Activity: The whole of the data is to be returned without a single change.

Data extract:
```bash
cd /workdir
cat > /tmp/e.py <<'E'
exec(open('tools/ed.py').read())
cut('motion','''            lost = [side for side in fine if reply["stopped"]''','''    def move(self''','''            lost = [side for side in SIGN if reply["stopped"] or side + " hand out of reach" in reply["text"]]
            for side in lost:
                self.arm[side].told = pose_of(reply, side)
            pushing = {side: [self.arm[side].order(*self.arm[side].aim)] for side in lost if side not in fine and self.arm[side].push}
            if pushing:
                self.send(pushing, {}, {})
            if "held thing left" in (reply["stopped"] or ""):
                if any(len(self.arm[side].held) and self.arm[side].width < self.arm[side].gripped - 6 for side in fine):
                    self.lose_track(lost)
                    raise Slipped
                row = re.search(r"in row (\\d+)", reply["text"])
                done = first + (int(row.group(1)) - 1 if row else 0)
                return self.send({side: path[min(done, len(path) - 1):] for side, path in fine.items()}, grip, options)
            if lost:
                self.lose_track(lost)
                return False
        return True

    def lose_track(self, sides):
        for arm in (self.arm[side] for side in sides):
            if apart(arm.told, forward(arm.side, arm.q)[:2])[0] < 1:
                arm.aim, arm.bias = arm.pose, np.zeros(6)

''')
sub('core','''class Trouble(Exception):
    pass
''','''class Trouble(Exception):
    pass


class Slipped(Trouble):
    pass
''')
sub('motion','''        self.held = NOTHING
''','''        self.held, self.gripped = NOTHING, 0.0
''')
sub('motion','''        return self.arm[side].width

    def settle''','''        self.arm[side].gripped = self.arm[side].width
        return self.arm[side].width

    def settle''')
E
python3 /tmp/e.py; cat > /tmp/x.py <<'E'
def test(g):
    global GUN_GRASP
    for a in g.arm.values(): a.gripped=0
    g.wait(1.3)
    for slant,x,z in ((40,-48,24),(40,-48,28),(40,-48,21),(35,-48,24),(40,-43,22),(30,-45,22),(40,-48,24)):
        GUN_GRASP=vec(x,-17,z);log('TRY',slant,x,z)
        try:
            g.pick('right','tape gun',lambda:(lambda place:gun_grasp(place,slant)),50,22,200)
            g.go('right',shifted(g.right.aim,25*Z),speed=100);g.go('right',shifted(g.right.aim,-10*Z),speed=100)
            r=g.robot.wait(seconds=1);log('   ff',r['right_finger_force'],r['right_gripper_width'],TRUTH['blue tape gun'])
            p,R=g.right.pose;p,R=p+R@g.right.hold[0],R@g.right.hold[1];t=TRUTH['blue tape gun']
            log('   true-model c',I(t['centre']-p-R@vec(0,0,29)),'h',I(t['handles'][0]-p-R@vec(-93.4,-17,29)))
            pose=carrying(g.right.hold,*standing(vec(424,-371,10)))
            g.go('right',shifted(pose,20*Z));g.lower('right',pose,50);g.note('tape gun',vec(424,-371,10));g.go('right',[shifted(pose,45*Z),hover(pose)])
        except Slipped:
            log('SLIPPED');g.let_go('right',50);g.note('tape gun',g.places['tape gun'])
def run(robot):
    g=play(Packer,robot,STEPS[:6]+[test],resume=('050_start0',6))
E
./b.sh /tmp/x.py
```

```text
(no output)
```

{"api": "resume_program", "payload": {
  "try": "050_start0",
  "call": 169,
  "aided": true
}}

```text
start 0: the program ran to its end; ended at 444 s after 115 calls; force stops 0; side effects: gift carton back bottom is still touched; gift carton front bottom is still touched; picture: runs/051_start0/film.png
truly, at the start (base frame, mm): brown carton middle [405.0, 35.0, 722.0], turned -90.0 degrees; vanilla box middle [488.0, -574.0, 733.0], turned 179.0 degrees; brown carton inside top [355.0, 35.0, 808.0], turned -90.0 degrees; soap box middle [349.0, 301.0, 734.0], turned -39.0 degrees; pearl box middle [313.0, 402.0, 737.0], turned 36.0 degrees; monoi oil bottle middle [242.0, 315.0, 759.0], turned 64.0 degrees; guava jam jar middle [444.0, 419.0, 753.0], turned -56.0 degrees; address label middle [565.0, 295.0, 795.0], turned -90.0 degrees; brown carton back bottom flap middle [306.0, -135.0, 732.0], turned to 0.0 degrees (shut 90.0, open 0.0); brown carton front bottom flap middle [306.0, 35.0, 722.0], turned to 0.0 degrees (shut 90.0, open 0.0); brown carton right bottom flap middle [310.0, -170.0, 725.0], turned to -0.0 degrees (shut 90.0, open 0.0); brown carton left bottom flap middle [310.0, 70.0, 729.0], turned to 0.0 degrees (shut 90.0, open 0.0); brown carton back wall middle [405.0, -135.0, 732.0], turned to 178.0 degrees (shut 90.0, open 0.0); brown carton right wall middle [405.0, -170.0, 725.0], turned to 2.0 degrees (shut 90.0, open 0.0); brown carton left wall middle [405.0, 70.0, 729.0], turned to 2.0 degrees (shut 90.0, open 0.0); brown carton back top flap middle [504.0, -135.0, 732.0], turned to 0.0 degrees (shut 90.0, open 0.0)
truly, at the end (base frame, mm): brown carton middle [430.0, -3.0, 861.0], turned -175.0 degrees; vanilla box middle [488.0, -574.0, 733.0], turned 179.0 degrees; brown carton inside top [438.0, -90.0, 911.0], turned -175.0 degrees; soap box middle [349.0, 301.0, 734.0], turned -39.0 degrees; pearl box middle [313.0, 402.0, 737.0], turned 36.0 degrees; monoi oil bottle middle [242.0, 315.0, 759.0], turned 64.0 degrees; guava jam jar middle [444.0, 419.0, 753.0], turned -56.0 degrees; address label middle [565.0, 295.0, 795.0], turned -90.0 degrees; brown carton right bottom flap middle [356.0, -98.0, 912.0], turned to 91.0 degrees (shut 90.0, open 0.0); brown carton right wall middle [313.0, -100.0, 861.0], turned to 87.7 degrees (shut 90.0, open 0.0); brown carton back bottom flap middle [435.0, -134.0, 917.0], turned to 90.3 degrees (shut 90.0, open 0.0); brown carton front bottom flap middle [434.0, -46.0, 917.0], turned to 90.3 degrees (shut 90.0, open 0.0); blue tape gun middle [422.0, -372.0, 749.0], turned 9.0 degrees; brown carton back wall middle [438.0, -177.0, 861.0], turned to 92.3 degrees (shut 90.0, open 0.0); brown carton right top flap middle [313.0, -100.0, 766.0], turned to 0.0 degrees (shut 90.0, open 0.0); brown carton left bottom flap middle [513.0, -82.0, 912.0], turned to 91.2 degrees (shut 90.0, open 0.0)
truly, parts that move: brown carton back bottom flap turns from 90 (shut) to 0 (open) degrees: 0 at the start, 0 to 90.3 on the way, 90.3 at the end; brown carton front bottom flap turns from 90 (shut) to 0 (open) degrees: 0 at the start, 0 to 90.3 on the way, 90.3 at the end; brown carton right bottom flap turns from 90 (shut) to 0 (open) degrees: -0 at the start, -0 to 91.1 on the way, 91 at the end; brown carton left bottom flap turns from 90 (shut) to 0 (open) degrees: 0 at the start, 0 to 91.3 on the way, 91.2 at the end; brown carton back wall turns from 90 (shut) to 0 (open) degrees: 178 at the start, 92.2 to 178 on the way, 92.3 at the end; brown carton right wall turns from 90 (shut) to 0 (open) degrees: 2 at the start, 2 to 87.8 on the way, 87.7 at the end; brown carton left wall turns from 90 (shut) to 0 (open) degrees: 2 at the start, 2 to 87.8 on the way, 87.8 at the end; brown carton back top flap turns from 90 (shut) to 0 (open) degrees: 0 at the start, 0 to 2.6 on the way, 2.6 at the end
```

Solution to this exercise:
```bash
cd /workdir
cat > /tmp/e.py <<'E'
exec(open('tools/ed.py').read())
cut('motion','''            lost = [side for side in fine if reply["stopped"]''','''    def move(self''','''            lost = [side for side in SIGN if reply["stopped"] or side + " hand out of reach" in reply["text"]]
            for side in lost:
                self.arm[side].told = pose_of(reply, side)
            pushing = {side: [self.arm[side].order(*self.arm[side].aim)] for side in lost if side not in fine and self.arm[side].push}
            if pushing:
                self.send(pushing, {}, {})
            if "held thing left" in (reply["stopped"] or ""):
                if any(len(self.arm[side].held) and self.arm[side].width < self.arm[side].gripped - 6 for side in fine):
                    self.lose_track(lost)
                    raise Slipped
                row = re.search(r"in row (\\d+)", reply["text"])
                done = first + (int(row.group(1)) - 1 if row else 0)
                return self.send({side: path[min(done, len(path) - 1):] for side, path in fine.items()}, grip, options)
            if lost:
                self.lose_track(lost)
                return False
        return True

    def lose_track(self, sides):
        for arm in (self.arm[side] for side in sides):
            if apart(arm.told, forward(arm.side, arm.q)[:2])[0] < 1:
                arm.aim, arm.bias = arm.pose, np.zeros(6)

''')
sub('core','''class Trouble(Exception):
    pass
''','''class Trouble(Exception):
    pass


class Slipped(Trouble):
    pass
''')
sub('motion','''        self.held = NOTHING
''','''        self.held, self.gripped = NOTHING, 0.0
''')
sub('motion','''        return self.arm[side].width

    def settle''','''        self.arm[side].gripped = self.arm[side].width
        return self.arm[side].width

    def settle''')
E
python3 /tmp/e.py; cat > /tmp/x.py <<'E'
def test(g):
    global GUN_GRASP
    for a in g.arm.values(): a.gripped=0
    g.wait(1.3)
    for slant,x,z in ((40,-48,24),(40,-48,28),(40,-48,21),(35,-48,24),(40,-43,22),(30,-45,22),(40,-48,24)):
        GUN_GRASP=vec(x,-17,z);log('TRY',slant,x,z)
        try:
            g.pick('right','tape gun',lambda:(lambda place:gun_grasp(place,slant)),50,22,200)
            g.go('right',shifted(g.right.aim,25*Z),speed=100);g.go('right',shifted(g.right.aim,-10*Z),speed=100)
            r=g.robot.wait(seconds=1);log('   ff',r['right_finger_force'],r['right_gripper_width'],TRUTH['blue tape gun'])
            p,R=g.right.pose;p,R=p+R@g.right.hold[0],R@g.right.hold[1];t=TRUTH['blue tape gun']
            log('   true-model c',I(t['centre']-p-R@vec(0,0,29)),'h',I(t['handles'][0]-p-R@vec(-93.4,-17,29)))
            pose=carrying(g.right.hold,*standing(vec(424,-371,10)))
            g.go('right',shifted(pose,20*Z));g.lower('right',pose,50);g.note('tape gun',vec(424,-371,10));g.go('right',[shifted(pose,45*Z),hover(pose)])
        except Slipped:
            log('SLIPPED');g.let_go('right',50);g.note('tape gun',g.places['tape gun'])
def run(robot):
    g=play(Packer,robot,STEPS[:6]+[test],resume=('050_start0',6))
E
./b.sh /tmp/x.py
```

```text
(no output)
```

{"api": "resume_program", "payload": {
  "try": "050_start0",
  "call": 169,
  "aided": true
}}

```text
start 0: the program ran to its end; ended at 444 s after 115 calls; force stops 0; side effects: gift carton back bottom is still touched; gift carton front bottom is still touched; picture: runs/051_start0/film.png
truly, at the start (base frame, mm): brown carton middle [405.0, 35.0, 722.0], turned -90.0 degrees; vanilla box middle [488.0, -574.0, 733.0], turned 179.0 degrees; brown carton inside top [355.0, 35.0, 808.0], turned -90.0 degrees; soap box middle [349.0, 301.0, 734.0], turned -39.0 degrees; pearl box middle [313.0, 402.0, 737.0], turned 36.0 degrees; monoi oil bottle middle [242.0, 315.0, 759.0], turned 64.0 degrees; guava jam jar middle [444.0, 419.0, 753.0], turned -56.0 degrees; address label middle [565.0, 295.0, 795.0], turned -90.0 degrees; brown carton back bottom flap middle [306.0, -135.0, 732.0], turned to 0.0 degrees (shut 90.0, open 0.0); brown carton front bottom flap middle [306.0, 35.0, 722.0], turned to 0.0 degrees (shut 90.0, open 0.0); brown carton right bottom flap middle [310.0, -170.0, 725.0], turned to -0.0 degrees (shut 90.0, open 0.0); brown carton left bottom flap middle [310.0, 70.0, 729.0], turned to 0.0 degrees (shut 90.0, open 0.0); brown carton back wall middle [405.0, -135.0, 732.0], turned to 178.0 degrees (shut 90.0, open 0.0); brown carton right wall middle [405.0, -170.0, 725.0], turned to 2.0 degrees (shut 90.0, open 0.0); brown carton left wall middle [405.0, 70.0, 729.0], turned to 2.0 degrees (shut 90.0, open 0.0); brown carton back top flap middle [504.0, -135.0, 732.0], turned to 0.0 degrees (shut 90.0, open 0.0)
truly, at the end (base frame, mm): brown carton middle [430.0, -3.0, 861.0], turned -175.0 degrees; vanilla box middle [488.0, -574.0, 733.0], turned 179.0 degrees; brown carton inside top [438.0, -90.0, 911.0], turned -175.0 degrees; soap box middle [349.0, 301.0, 734.0], turned -39.0 degrees; pearl box middle [313.0, 402.0, 737.0], turned 36.0 degrees; monoi oil bottle middle [242.0, 315.0, 759.0], turned 64.0 degrees; guava jam jar middle [444.0, 419.0, 753.0], turned -56.0 degrees; address label middle [565.0, 295.0, 795.0], turned -90.0 degrees; brown carton right bottom flap middle [356.0, -98.0, 912.0], turned to 91.0 degrees (shut 90.0, open 0.0); brown carton right wall middle [313.0, -100.0, 861.0], turned to 87.7 degrees (shut 90.0, open 0.0); brown carton back bottom flap middle [435.0, -134.0, 917.0], turned to 90.3 degrees (shut 90.0, open 0.0); brown carton front bottom flap middle [434.0, -46.0, 917.0], turned to 90.3 degrees (shut 90.0, open 0.0); blue tape gun middle [422.0, -372.0, 749.0], turned 9.0 degrees; brown carton back wall middle [438.0, -177.0, 861.0], turned to 92.3 degrees (shut 90.0, open 0.0); brown carton right top flap middle [313.0, -100.0, 766.0], turned to 0.0 degrees (shut 90.0, open 0.0); brown carton left bottom flap middle [513.0, -82.0, 912.0], turned to 91.2 degrees (shut 90.0, open 0.0)
truly, parts that move: brown carton back bottom flap turns from 90 (shut) to 0 (open) degrees: 0 at the start, 0 to 90.3 on the way, 90.3 at the end; brown carton front bottom flap turns from 90 (shut) to 0 (open) degrees: 0 at the start, 0 to 90.3 on the way, 90.3 at the end; brown carton right bottom flap turns from 90 (shut) to 0 (open) degrees: -0 at the start, -0 to 91.1 on the way, 91 at the end; brown carton left bottom flap turns from 90 (shut) to 0 (open) degrees: 0 at the start, 0 to 91.3 on the way, 91.2 at the end; brown carton back wall turns from 90 (shut) to 0 (open) degrees: 178 at the start, 92.2 to 178 on the way, 92.3 at the end; brown carton right wall turns from 90 (shut) to 0 (open) degrees: 2 at the start, 2 to 87.8 on the way, 87.7 at the end; brown carton left wall turns from 90 (shut) to 0 (open) degrees: 2 at the start, 2 to 87.8 on the way, 87.8 at the end; brown carton back top flap turns from 90 (shut) to 0 (open) degrees: 0 at the start, 0 to 2.6 on the way, 2.6 at the end
```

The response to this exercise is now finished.